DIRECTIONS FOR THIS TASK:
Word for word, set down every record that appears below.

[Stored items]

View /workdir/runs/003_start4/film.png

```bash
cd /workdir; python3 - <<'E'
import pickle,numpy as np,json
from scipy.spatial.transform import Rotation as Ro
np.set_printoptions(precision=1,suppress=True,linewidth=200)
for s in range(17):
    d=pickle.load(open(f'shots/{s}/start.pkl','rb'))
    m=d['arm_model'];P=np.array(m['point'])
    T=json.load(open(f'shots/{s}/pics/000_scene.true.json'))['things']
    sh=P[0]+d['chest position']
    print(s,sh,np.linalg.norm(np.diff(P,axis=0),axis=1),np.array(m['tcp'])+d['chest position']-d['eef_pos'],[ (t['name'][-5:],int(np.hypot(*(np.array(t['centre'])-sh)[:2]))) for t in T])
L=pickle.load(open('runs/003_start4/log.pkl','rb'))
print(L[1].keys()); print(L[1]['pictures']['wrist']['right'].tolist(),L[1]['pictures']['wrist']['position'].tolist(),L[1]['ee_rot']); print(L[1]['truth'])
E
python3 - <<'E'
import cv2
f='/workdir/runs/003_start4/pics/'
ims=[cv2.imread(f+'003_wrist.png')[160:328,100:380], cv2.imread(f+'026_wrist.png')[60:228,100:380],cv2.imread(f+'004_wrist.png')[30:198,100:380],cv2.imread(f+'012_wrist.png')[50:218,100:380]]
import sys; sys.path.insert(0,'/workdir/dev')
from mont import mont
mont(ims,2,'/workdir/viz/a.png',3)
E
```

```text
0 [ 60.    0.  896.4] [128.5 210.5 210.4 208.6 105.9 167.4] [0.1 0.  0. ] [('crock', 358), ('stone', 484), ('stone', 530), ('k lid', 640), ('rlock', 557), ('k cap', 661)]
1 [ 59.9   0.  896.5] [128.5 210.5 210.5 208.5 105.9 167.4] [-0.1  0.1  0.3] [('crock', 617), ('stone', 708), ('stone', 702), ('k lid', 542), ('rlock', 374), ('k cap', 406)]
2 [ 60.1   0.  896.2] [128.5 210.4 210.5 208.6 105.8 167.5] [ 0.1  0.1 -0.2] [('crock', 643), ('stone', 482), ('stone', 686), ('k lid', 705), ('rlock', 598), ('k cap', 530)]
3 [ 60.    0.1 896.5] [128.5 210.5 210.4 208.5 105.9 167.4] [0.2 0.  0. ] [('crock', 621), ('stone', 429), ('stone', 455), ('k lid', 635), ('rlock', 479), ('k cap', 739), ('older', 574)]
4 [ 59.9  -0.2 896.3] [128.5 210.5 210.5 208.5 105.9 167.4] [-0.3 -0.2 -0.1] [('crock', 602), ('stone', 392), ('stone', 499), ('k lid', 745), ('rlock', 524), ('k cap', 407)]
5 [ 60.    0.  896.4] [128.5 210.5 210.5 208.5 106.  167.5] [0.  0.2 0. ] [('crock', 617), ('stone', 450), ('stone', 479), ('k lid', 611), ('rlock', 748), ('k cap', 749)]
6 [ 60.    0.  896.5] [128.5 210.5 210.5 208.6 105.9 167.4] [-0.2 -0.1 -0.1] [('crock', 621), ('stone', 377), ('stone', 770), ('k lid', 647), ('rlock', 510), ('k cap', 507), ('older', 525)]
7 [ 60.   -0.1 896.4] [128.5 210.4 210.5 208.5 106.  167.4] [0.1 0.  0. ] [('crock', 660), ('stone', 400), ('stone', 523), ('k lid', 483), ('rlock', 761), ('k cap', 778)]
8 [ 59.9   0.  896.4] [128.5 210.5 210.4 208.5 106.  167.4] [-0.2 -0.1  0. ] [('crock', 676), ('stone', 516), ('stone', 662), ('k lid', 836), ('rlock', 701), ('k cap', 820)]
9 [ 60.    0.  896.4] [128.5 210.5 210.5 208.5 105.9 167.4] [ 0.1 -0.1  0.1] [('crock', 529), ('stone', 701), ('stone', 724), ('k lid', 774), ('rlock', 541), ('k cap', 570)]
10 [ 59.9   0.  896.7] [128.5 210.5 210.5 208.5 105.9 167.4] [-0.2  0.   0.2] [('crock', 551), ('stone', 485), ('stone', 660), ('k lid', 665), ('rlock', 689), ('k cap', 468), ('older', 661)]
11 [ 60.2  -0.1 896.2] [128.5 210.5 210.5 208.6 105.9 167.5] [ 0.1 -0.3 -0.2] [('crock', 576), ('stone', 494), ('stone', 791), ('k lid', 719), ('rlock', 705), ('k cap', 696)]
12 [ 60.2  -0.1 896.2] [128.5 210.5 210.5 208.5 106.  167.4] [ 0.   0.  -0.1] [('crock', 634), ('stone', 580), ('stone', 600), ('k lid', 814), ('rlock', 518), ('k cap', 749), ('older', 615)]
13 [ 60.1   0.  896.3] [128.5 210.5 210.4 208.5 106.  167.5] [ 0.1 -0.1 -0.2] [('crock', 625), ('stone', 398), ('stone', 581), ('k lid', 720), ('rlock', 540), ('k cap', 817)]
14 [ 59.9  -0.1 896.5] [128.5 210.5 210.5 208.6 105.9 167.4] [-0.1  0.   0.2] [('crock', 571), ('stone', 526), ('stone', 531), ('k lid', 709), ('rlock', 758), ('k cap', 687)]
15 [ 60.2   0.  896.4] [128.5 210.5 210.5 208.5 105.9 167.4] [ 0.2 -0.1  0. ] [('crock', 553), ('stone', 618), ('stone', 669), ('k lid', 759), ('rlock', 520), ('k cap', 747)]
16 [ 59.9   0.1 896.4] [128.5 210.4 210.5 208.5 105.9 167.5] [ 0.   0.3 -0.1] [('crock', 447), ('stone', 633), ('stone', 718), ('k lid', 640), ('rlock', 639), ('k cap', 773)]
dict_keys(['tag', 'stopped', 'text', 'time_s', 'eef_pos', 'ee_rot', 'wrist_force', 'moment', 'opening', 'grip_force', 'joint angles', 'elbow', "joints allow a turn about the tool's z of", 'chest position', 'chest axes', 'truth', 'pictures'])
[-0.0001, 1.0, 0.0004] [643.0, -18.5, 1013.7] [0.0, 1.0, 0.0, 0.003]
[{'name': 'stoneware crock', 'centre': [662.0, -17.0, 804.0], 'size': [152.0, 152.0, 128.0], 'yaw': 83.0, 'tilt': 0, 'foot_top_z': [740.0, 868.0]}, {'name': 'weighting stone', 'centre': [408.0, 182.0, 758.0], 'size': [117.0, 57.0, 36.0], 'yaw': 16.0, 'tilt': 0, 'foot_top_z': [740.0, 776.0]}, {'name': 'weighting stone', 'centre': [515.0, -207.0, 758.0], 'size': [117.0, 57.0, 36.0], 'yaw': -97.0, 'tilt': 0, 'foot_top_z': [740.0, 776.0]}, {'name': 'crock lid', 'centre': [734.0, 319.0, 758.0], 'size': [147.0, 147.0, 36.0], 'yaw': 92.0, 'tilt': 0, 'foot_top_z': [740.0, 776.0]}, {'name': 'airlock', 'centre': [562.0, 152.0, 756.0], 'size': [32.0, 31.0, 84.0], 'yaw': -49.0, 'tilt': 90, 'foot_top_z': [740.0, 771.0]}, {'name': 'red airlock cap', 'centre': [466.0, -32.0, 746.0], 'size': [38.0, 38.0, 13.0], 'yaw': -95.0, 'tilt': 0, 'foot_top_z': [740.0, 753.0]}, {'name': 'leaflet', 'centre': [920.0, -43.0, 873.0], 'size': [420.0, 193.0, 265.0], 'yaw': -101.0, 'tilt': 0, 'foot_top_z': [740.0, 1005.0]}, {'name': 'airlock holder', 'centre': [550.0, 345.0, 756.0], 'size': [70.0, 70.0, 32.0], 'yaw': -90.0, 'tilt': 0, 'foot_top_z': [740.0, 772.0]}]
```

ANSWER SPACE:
View /workdir/runs/003_start4/film.png

```bash
cd /workdir; python3 - <<'E'
import pickle,numpy as np,json
from scipy.spatial.transform import Rotation as Ro
np.set_printoptions(precision=1,suppress=True,linewidth=200)
for s in range(17):
    d=pickle.load(open(f'shots/{s}/start.pkl','rb'))
    m=d['arm_model'];P=np.array(m['point'])
    T=json.load(open(f'shots/{s}/pics/000_scene.true.json'))['things']
    sh=P[0]+d['chest position']
    print(s,sh,np.linalg.norm(np.diff(P,axis=0),axis=1),np.array(m['tcp'])+d['chest position']-d['eef_pos'],[ (t['name'][-5:],int(np.hypot(*(np.array(t['centre'])-sh)[:2]))) for t in T])
L=pickle.load(open('runs/003_start4/log.pkl','rb'))
print(L[1].keys()); print(L[1]['pictures']['wrist']['right'].tolist(),L[1]['pictures']['wrist']['position'].tolist(),L[1]['ee_rot']); print(L[1]['truth'])
E
python3 - <<'E'
import cv2
f='/workdir/runs/003_start4/pics/'
ims=[cv2.imread(f+'003_wrist.png')[160:328,100:380], cv2.imread(f+'026_wrist.png')[60:228,100:380],cv2.imread(f+'004_wrist.png')[30:198,100:380],cv2.imread(f+'012_wrist.png')[50:218,100:380]]
import sys; sys.path.insert(0,'/workdir/dev')
from mont import mont
mont(ims,2,'/workdir/viz/a.png',3)
E
```

```text
0 [ 60.    0.  896.4] [128.5 210.5 210.4 208.6 105.9 167.4] [0.1 0.  0. ] [('crock', 358), ('stone', 484), ('stone', 530), ('k lid', 640), ('rlock', 557), ('k cap', 661)]
1 [ 59.9   0.  896.5] [128.5 210.5 210.5 208.5 105.9 167.4] [-0.1  0.1  0.3] [('crock', 617), ('stone', 708), ('stone', 702), ('k lid', 542), ('rlock', 374), ('k cap', 406)]
2 [ 60.1   0.  896.2] [128.5 210.4 210.5 208.6 105.8 167.5] [ 0.1  0.1 -0.2] [('crock', 643), ('stone', 482), ('stone', 686), ('k lid', 705), ('rlock', 598), ('k cap', 530)]
3 [ 60.    0.1 896.5] [128.5 210.5 210.4 208.5 105.9 167.4] [0.2 0.  0. ] [('crock', 621), ('stone', 429), ('stone', 455), ('k lid', 635), ('rlock', 479), ('k cap', 739), ('older', 574)]
4 [ 59.9  -0.2 896.3] [128.5 210.5 210.5 208.5 105.9 167.4] [-0.3 -0.2 -0.1] [('crock', 602), ('stone', 392), ('stone', 499), ('k lid', 745), ('rlock', 524), ('k cap', 407)]
5 [ 60.    0.  896.4] [128.5 210.5 210.5 208.5 106.  167.5] [0.  0.2 0. ] [('crock', 617), ('stone', 450), ('stone', 479), ('k lid', 611), ('rlock', 748), ('k cap', 749)]
6 [ 60.    0.  896.5] [128.5 210.5 210.5 208.6 105.9 167.4] [-0.2 -0.1 -0.1] [('crock', 621), ('stone', 377), ('stone', 770), ('k lid', 647), ('rlock', 510), ('k cap', 507), ('older', 525)]
7 [ 60.   -0.1 896.4] [128.5 210.4 210.5 208.5 106.  167.4] [0.1 0.  0. ] [('crock', 660), ('stone', 400), ('stone', 523), ('k lid', 483), ('rlock', 761), ('k cap', 778)]
8 [ 59.9   0.  896.4] [128.5 210.5 210.4 208.5 106.  167.4] [-0.2 -0.1  0. ] [('crock', 676), ('stone', 516), ('stone', 662), ('k lid', 836), ('rlock', 701), ('k cap', 820)]
9 [ 60.    0.  896.4] [128.5 210.5 210.5 208.5 105.9 167.4] [ 0.1 -0.1  0.1] [('crock', 529), ('stone', 701), ('stone', 724), ('k lid', 774), ('rlock', 541), ('k cap', 570)]
10 [ 59.9   0.  896.7] [128.5 210.5 210.5 208.5 105.9 167.4] [-0.2  0.   0.2] [('crock', 551), ('stone', 485), ('stone', 660), ('k lid', 665), ('rlock', 689), ('k cap', 468), ('older', 661)]
11 [ 60.2  -0.1 896.2] [128.5 210.5 210.5 208.6 105.9 167.5] [ 0.1 -0.3 -0.2] [('crock', 576), ('stone', 494), ('stone', 791), ('k lid', 719), ('rlock', 705), ('k cap', 696)]
12 [ 60.2  -0.1 896.2] [128.5 210.5 210.5 208.5 106.  167.4] [ 0.   0.  -0.1] [('crock', 634), ('stone', 580), ('stone', 600), ('k lid', 814), ('rlock', 518), ('k cap', 749), ('older', 615)]
13 [ 60.1   0.  896.3] [128.5 210.5 210.4 208.5 106.  167.5] [ 0.1 -0.1 -0.2] [('crock', 625), ('stone', 398), ('stone', 581), ('k lid', 720), ('rlock', 540), ('k cap', 817)]
14 [ 59.9  -0.1 896.5] [128.5 210.5 210.5 208.6 105.9 167.4] [-0.1  0.   0.2] [('crock', 571), ('stone', 526), ('stone', 531), ('k lid', 709), ('rlock', 758), ('k cap', 687)]
15 [ 60.2   0.  896.4] [128.5 210.5 210.5 208.5 105.9 167.4] [ 0.2 -0.1  0. ] [('crock', 553), ('stone', 618), ('stone', 669), ('k lid', 759), ('rlock', 520), ('k cap', 747)]
16 [ 59.9   0.1 896.4] [128.5 210.4 210.5 208.5 105.9 167.5] [ 0.   0.3 -0.1] [('crock', 447), ('stone', 633), ('stone', 718), ('k lid', 640), ('rlock', 639), ('k cap', 773)]
dict_keys(['tag', 'stopped', 'text', 'time_s', 'eef_pos', 'ee_rot', 'wrist_force', 'moment', 'opening', 'grip_force', 'joint angles', 'elbow', "joints allow a turn about the tool's z of", 'chest position', 'chest axes', 'truth', 'pictures'])
[-0.0001, 1.0, 0.0004] [643.0, -18.5, 1013.7] [0.0, 1.0, 0.0, 0.003]
[{'name': 'stoneware crock', 'centre': [662.0, -17.0, 804.0], 'size': [152.0, 152.0, 128.0], 'yaw': 83.0, 'tilt': 0, 'foot_top_z': [740.0, 868.0]}, {'name': 'weighting stone', 'centre': [408.0, 182.0, 758.0], 'size': [117.0, 57.0, 36.0], 'yaw': 16.0, 'tilt': 0, 'foot_top_z': [740.0, 776.0]}, {'name': 'weighting stone', 'centre': [515.0, -207.0, 758.0], 'size': [117.0, 57.0, 36.0], 'yaw': -97.0, 'tilt': 0, 'foot_top_z': [740.0, 776.0]}, {'name': 'crock lid', 'centre': [734.0, 319.0, 758.0], 'size': [147.0, 147.0, 36.0], 'yaw': 92.0, 'tilt': 0, 'foot_top_z': [740.0, 776.0]}, {'name': 'airlock', 'centre': [562.0, 152.0, 756.0], 'size': [32.0, 31.0, 84.0], 'yaw': -49.0, 'tilt': 90, 'foot_top_z': [740.0, 771.0]}, {'name': 'red airlock cap', 'centre': [466.0, -32.0, 746.0], 'size': [38.0, 38.0, 13.0], 'yaw': -95.0, 'tilt': 0, 'foot_top_z': [740.0, 753.0]}, {'name': 'leaflet', 'centre': [920.0, -43.0, 873.0], 'size': [420.0, 193.0, 265.0], 'yaw': -101.0, 'tilt': 0, 'foot_top_z': [740.0, 1005.0]}, {'name': 'airlock holder', 'centre': [550.0, 345.0, 756.0], 'size': [70.0, 70.0, 32.0], 'yaw': -90.0, 'tilt': 0, 'foot_top_z': [740.0, 772.0]}]
```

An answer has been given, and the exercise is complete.